In this scenario, five fractures are generated randomly in both the horizontal and vertical directions (i.e., 10 fractures in total), as shown in Figure 7(a). The pressure field for this system as obtained by solving the governing equations using the very fine mesh is shown in Figure 7(b). Again, the influence of the fractures in distorting the pressure field is significant.

fig7
Figure 7: Fractures orientations (10 fractures) and pressure contours based on the fine mesh.

Effective permeability in each cell is shown in Figure 8, which shows that the effective permeability approaches that of the fine mesh simulation as the number of grid cells increase. Again the flux at the exit boundary is very close to the different coarsening scenarios as depicted in Table 1.

fig8
Figure 8: Effective permeability and pressure contours for the 10 fractures scenarios for different degrees of resolutions.
6.3. Example 3: Twenty Fractures in Both the Horizontal and Vertical Directions

In this scenario, 20 fractures in 𝑥 and 20 in the 𝑦 directions are considered, as shown in Figure 9(a). The pressure field obtained by solving the governing equations based on the actual permeability field is shown in Figure 9(b). The effect of the fractures on the pressure field is apparent.

fig9
Figure 9: Fractures orientations (40 fractures) and pressure contours based on the fine mesh.

On the other hand, the effective permeability field obtained from solving the equivalent equations as explained earlier is shown in Figure 10. It is clear that as the number of grid cells increases, the system approach that based on the actual permeability field. Table 1 confirms again that the flux at the exit boundary is almost identical for the different coarsening scenarios.

fig10
Figure 10: Effective permeability and pressure contours for the 40 fractures scenarios for different degrees of resolutions.
6.4. Example 4: 400 Fractures in Both the Horizontal and Vertical Directions

As shown in Figures 11 and 12, similar behavior is obtained for this scenario which assumes 400 fractures in both the horizontal and vertical directions for both the effective permeability and the pressure fields. In this scenario, we consider several degrees of coarsening including, 2×2, 10×10, 20×20, 40×40, 300×300, and 500×500.

fig11
Figure 11: Fractures orientations (800 fractures) and pressure contours based on the fine mesh.
fig12
Figure 12: Effective permeability and pressure contours for the 800 fractures scenarios for different degrees of resolutions.

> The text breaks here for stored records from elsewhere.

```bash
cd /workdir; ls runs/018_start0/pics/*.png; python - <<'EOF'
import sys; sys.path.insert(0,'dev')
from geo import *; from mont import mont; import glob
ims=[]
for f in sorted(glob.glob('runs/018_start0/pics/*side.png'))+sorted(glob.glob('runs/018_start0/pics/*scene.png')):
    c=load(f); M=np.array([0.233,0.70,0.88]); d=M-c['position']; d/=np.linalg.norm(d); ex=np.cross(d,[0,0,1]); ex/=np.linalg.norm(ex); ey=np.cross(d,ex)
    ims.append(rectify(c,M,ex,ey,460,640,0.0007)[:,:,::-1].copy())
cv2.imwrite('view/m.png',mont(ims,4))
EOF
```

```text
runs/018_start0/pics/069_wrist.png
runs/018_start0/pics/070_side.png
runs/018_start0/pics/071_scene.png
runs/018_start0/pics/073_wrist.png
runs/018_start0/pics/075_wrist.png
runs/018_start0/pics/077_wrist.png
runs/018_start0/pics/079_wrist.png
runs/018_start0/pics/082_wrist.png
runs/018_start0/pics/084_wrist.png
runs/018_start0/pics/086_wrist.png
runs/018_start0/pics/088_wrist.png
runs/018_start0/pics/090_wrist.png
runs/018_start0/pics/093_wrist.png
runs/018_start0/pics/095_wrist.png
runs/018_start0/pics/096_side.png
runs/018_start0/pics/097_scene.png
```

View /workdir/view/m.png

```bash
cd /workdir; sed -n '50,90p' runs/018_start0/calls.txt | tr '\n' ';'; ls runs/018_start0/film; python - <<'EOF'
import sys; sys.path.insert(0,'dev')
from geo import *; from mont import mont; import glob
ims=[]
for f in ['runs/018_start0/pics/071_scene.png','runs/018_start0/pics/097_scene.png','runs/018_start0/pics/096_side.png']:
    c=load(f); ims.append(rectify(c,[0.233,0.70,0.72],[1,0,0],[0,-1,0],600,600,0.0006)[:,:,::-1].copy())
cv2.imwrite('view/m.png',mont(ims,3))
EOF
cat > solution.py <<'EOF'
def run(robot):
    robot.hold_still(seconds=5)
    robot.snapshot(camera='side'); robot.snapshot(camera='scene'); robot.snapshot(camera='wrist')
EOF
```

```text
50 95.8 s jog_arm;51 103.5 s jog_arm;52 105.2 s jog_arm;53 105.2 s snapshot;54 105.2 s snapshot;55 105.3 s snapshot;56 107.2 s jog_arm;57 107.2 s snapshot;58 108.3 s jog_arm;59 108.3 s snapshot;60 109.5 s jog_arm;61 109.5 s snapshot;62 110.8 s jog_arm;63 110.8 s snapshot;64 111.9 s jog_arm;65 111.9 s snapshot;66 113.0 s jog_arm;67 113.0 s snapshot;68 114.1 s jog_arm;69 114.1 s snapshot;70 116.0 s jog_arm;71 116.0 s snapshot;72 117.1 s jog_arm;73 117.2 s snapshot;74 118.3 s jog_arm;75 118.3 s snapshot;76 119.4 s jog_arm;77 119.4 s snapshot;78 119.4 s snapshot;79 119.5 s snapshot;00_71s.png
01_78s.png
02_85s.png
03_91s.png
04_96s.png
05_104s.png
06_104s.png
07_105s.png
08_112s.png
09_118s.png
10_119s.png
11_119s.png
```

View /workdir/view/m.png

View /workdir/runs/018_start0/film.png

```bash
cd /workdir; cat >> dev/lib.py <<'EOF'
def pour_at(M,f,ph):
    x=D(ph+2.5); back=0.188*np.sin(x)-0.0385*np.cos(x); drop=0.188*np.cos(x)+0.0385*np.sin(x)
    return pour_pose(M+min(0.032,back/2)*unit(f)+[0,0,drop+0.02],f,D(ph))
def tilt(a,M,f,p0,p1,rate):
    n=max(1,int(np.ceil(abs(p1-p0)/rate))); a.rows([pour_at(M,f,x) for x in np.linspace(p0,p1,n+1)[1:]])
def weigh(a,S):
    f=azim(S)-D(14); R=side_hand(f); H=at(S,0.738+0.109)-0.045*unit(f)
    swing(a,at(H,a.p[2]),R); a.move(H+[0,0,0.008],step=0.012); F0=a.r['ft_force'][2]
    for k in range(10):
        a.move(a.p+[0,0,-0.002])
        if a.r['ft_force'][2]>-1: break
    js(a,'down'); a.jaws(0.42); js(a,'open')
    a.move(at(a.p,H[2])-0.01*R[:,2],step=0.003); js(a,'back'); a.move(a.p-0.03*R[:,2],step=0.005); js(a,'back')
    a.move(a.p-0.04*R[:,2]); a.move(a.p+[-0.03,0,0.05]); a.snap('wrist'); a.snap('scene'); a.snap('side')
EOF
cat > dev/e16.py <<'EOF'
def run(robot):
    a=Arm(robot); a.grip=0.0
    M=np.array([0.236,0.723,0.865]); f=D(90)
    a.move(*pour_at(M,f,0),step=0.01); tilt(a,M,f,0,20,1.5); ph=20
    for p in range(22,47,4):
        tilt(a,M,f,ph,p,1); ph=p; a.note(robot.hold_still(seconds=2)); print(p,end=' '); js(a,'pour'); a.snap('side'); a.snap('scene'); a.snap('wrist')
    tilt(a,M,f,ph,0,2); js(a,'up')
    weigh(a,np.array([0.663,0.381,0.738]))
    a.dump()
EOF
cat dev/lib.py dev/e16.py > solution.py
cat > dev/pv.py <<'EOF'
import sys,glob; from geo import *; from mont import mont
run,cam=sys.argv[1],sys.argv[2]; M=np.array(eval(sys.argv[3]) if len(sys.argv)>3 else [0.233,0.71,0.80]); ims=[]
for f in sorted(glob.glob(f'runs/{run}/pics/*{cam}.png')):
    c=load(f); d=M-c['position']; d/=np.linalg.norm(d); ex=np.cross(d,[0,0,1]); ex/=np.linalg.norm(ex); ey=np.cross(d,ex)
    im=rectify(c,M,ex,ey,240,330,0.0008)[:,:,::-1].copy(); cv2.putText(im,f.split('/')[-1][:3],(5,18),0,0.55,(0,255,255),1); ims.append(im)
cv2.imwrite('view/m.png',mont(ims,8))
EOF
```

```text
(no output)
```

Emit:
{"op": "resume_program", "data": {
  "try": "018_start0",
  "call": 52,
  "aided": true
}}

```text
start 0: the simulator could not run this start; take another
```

Apparently in this scenario, the large number of fractures will increase the overall effective hydraulic conductivity field which will result in a significantly larger flux compared with the other scenarios. Indeed this is the case as shown in Table 1.

7. Conclusions

In this work several numerical examples have been considered to calculate effective hydraulic properties for a given fractured porous medium domain. Several scenarios of fractured systems have been considered starting with two fractures up to 800 fractures. Cell-centered finite different method has been used, and therefore the fractures orientations are considered only in the horizontal and vertical directions. Different coarsening scenarios have been considered for each fracture scenario starting with very coarse mesh (2×2) all the way to the fine mesh. The fine mesh used in this work is that associated with the actual permeability field of both the matrix and the rock. Effective permeability for each cell is obtained for each coarsening scenario based on the requirement that the flux at the face of each cell is the same as that considered with the actual permeability field. It is found that the spatial distribution of effective permeability of the medium changes with the change in the degree of coarsening. That is for coarser mesh the effective permeability spans a larger domain while it reduces to the actual permeability field as the mesh approaches the fine mesh. The usefulness of this approach stems from the significantly less computational effort and memory requirement that would be required when using the upscaled permeability field and in the same time the satisfaction of conservation laws at the new scale.

Acknowledgment

The work is funded by KAUST’s GRP-CF (Global Research Partnership Collaborative Fellows) Program, and KAUST-UTAustin AEA project (7000000058).